Figure 2a. The merging of two wave trains of slightly different wave lengths, but the same amplitude. Figure 2b. The two wave trains form wave groups and induce a long bound wave. Modified from Open University[5].


The first mechanism that can form infragravity waves is due to the fact that the larger short waves in the short-wave group transport more momentum than the smaller waves, leading to a water level lowering under the larger waves, and a relative water level increase under the smaller waves. This induces a variation of the mean water level on a group scale, and results in a fluctuation of wave energy at the same frequency as the wave group. This infragravity wave is bound to the group, and is 180 degrees out of phase with the group envelope. A mathematical derivation based on Longuet-Higgins and Stewart (1962[6]) is given in the appendix. On the open sea/ocean these bound infragravity waves are only about a centimeter in height[7].

The second mechanism through which infragravity waves can be formed was proposed by Symonds et al. (1982[8]). It is related to the varying breakpoint of the short-wave group in shallow water. The largest short waves in the group will break slightly further offshore than the smallest waves in the group. This forces a time-variation of the radiation stress in the surf zone, which is balanced by a time-varying wave setup, and creates energy at infragravity frequencies. Battjes et al. (2004[4]) suggested that the importance of the two above mentioned mechanisms varies with beach slope. The bound wave mechanism is strongest on gently sloping beaches whereas the breakpoint mechanism dominates on steep beaches.

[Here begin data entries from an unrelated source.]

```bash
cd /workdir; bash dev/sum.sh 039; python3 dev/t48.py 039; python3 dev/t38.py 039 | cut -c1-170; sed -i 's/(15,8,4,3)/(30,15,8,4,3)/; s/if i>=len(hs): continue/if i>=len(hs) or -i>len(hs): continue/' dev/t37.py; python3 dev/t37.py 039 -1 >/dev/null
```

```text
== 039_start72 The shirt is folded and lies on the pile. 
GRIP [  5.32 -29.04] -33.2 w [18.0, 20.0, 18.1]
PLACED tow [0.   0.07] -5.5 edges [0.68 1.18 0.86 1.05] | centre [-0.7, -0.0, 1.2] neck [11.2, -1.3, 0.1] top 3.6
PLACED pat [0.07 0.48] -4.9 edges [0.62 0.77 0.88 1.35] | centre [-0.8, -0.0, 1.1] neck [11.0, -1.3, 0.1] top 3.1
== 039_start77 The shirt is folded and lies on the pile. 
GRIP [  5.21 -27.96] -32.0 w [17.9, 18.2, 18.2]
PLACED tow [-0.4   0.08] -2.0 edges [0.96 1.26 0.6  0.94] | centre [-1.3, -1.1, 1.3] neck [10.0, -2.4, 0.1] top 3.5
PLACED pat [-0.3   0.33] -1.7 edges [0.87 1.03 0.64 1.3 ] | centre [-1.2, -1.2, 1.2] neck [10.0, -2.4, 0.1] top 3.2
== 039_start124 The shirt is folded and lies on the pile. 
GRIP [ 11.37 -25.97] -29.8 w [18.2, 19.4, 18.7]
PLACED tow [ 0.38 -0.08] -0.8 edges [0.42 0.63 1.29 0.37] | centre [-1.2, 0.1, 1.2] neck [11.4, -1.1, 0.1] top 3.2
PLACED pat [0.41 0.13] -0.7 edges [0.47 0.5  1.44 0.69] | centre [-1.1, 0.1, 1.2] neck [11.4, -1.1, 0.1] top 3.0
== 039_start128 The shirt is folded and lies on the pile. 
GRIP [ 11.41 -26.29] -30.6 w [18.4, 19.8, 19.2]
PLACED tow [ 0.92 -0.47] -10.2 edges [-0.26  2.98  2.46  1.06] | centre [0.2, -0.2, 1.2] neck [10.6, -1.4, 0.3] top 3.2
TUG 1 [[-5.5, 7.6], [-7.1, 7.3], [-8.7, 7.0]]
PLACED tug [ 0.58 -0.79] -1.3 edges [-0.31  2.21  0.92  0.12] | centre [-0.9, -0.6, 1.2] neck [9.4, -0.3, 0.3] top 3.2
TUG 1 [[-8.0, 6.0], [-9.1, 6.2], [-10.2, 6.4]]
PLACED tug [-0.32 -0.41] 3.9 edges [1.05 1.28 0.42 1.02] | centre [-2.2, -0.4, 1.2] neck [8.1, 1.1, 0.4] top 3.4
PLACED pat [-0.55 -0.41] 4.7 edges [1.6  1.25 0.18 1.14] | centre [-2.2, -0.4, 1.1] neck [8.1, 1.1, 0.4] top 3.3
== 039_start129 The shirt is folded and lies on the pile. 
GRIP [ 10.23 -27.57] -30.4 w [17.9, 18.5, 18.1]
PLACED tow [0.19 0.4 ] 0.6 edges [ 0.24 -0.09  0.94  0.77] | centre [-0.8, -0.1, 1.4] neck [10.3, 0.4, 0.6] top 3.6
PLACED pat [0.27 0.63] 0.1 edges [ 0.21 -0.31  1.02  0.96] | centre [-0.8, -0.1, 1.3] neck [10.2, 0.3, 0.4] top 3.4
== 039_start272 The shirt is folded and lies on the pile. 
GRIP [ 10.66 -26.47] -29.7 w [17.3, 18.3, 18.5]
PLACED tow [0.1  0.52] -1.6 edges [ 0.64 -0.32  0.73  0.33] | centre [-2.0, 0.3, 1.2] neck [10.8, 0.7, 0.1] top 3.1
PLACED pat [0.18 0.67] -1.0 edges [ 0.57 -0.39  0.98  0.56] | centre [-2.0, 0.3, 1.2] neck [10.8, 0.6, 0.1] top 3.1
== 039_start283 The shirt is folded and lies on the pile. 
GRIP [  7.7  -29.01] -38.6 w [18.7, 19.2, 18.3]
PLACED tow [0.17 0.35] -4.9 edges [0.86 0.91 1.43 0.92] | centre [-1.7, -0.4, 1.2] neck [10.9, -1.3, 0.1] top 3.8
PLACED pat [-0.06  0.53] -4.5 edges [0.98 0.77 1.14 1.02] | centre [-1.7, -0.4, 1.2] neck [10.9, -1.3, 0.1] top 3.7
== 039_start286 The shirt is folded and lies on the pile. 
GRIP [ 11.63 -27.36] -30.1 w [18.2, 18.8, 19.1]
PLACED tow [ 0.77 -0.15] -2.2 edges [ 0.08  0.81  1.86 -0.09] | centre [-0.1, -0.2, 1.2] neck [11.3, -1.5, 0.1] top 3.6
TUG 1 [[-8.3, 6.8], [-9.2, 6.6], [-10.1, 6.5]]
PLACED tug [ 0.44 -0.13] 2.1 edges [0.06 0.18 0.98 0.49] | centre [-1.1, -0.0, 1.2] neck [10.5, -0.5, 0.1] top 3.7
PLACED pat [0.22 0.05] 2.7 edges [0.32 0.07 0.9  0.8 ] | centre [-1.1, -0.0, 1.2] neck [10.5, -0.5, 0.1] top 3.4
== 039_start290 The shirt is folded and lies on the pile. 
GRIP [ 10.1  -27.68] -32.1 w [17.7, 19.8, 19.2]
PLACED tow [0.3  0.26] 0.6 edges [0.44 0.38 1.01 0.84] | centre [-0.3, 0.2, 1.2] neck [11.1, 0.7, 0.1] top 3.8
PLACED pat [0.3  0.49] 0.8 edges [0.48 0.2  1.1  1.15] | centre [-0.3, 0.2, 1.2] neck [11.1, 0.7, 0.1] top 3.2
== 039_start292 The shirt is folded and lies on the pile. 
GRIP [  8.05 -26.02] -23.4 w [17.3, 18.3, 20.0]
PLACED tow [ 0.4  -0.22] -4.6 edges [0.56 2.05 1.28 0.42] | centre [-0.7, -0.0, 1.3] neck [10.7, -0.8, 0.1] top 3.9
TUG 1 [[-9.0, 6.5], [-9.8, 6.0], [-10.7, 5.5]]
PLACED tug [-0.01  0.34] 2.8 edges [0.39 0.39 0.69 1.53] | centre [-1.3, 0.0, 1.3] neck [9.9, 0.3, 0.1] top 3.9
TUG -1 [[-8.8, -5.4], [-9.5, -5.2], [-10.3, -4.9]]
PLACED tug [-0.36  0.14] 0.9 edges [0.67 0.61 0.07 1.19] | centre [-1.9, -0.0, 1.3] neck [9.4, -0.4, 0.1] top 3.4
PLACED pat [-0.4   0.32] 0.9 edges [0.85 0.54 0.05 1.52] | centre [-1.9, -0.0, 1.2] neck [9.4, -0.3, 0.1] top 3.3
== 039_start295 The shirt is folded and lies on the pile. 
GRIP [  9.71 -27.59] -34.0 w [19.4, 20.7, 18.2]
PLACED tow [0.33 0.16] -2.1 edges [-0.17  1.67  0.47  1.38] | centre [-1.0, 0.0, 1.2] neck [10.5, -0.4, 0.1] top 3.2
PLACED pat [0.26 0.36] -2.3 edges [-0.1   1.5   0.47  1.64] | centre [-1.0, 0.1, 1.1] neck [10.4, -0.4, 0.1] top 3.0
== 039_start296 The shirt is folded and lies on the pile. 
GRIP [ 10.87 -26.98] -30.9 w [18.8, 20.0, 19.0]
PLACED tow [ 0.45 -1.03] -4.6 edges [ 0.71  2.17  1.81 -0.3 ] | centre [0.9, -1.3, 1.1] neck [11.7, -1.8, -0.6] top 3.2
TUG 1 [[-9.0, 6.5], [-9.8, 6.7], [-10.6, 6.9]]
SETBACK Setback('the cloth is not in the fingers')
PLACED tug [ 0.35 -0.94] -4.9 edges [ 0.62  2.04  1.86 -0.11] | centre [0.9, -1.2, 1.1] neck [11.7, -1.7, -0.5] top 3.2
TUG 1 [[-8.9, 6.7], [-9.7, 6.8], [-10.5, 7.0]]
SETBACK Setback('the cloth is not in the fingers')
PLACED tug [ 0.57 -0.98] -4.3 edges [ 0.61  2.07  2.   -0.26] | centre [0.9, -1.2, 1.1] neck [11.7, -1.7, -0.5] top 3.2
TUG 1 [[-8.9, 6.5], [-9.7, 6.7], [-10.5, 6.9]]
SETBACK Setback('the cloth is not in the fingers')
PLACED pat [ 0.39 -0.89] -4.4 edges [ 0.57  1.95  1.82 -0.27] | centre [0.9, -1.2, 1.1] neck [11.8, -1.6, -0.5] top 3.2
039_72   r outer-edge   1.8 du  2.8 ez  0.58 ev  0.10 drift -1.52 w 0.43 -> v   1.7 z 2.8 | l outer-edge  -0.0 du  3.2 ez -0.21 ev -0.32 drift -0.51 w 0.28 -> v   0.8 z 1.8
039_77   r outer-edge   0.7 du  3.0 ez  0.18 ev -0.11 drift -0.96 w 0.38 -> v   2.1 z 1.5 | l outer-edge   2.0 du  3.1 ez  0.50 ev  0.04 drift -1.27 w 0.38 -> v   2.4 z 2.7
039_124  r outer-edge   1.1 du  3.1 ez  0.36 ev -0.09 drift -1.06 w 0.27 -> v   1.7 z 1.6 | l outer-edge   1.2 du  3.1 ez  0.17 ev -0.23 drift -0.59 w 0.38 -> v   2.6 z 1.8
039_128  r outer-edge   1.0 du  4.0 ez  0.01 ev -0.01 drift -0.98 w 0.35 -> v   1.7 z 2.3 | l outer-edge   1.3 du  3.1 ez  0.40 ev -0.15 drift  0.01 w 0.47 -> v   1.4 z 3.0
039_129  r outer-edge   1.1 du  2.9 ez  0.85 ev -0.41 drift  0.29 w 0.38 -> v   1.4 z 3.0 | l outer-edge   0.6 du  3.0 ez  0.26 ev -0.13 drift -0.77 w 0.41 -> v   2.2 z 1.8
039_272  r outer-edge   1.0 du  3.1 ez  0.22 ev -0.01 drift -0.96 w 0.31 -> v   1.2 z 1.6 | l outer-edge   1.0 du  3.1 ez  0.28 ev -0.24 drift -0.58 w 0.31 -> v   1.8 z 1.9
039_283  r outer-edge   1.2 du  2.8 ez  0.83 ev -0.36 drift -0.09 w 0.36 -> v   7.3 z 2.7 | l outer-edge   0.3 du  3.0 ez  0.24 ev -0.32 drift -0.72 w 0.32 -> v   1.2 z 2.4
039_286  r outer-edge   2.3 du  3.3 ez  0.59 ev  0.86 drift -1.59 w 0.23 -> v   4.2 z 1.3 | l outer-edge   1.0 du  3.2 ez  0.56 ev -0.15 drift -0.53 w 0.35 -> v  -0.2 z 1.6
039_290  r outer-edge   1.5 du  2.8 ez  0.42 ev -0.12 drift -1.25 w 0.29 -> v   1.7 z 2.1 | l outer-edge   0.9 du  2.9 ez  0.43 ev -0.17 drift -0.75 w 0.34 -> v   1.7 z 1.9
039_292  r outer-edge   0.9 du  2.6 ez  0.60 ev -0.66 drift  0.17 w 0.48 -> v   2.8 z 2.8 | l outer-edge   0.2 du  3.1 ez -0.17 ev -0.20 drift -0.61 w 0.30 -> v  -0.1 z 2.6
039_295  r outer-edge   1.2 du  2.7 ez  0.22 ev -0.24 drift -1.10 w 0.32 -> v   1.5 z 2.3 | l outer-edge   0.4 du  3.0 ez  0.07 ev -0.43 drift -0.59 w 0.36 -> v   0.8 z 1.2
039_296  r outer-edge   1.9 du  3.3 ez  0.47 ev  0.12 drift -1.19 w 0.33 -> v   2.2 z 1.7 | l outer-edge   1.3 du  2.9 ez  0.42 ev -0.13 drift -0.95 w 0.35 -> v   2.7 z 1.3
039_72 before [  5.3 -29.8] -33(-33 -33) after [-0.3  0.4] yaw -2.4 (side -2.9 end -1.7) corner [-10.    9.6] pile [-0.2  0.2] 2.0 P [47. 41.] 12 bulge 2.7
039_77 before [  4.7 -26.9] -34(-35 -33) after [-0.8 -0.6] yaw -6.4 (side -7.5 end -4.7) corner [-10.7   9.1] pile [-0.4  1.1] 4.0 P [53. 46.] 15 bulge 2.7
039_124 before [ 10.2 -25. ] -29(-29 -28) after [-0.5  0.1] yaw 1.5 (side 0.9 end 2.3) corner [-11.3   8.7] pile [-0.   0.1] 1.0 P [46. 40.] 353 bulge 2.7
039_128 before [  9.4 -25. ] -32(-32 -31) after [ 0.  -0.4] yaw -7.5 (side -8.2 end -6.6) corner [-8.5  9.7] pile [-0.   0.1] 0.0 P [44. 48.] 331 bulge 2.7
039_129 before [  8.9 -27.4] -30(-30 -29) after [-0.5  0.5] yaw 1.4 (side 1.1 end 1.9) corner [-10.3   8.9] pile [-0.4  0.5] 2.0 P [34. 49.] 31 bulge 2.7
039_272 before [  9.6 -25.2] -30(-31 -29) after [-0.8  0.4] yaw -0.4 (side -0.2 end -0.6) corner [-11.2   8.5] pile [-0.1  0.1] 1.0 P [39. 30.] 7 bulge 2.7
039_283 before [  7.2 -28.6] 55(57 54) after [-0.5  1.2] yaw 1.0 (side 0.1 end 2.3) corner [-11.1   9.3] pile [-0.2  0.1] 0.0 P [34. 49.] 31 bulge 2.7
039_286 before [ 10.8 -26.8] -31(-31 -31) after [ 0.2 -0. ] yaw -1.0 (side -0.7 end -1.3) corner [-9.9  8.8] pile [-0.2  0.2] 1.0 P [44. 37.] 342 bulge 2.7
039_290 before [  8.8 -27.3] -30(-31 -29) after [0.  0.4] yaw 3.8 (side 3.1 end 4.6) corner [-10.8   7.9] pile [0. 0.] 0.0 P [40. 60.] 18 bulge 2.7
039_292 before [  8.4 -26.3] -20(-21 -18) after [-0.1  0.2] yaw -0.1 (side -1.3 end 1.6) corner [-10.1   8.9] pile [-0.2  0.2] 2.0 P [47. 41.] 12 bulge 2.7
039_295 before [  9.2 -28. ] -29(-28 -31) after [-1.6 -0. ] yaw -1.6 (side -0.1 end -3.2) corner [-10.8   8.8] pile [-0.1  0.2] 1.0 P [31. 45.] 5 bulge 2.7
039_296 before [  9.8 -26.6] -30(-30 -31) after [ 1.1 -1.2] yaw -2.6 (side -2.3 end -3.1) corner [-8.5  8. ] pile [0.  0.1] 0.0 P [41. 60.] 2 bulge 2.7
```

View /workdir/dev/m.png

A third mechanism that can enhance water motions with infragravity periods is the merging of wave bores in the surf zone. Wave bores that have formed after wave breaking propagate faster onshore when they ride on the crest of an infragravity wave and slower when they ride on the trough. Fast propagating bores will grow by overtaking slower ones and thus transfer short wave energy to water motions at longer periods. This process is frequently observed on gently sloping beaches, but seems to be a less dominant mechanism for infragravity wave generation[9].

Propagation

Figure 3: Significant wave height [math]H_{m0}[/math] values of incoming (triangles) and outgoing (dots) infragravity waves for different frequency bands propagating over a 1:70 sloping laboratory bed. Lower dashed curve: Green's law ([math]H \approx h^{-1/4}[/math]), fitted to outgoing wave heights in the zone offshore from [math]x[/math] = 20 m (offshore boundary at [math]x[/math] = 0). Upper dashed curve: the shallow-water asymptote ([math]H \approx h^{-5/2}[/math]), initiated with wave height at [math]x[/math] = 8 m. Modified from Battjes et al. (2004[4]).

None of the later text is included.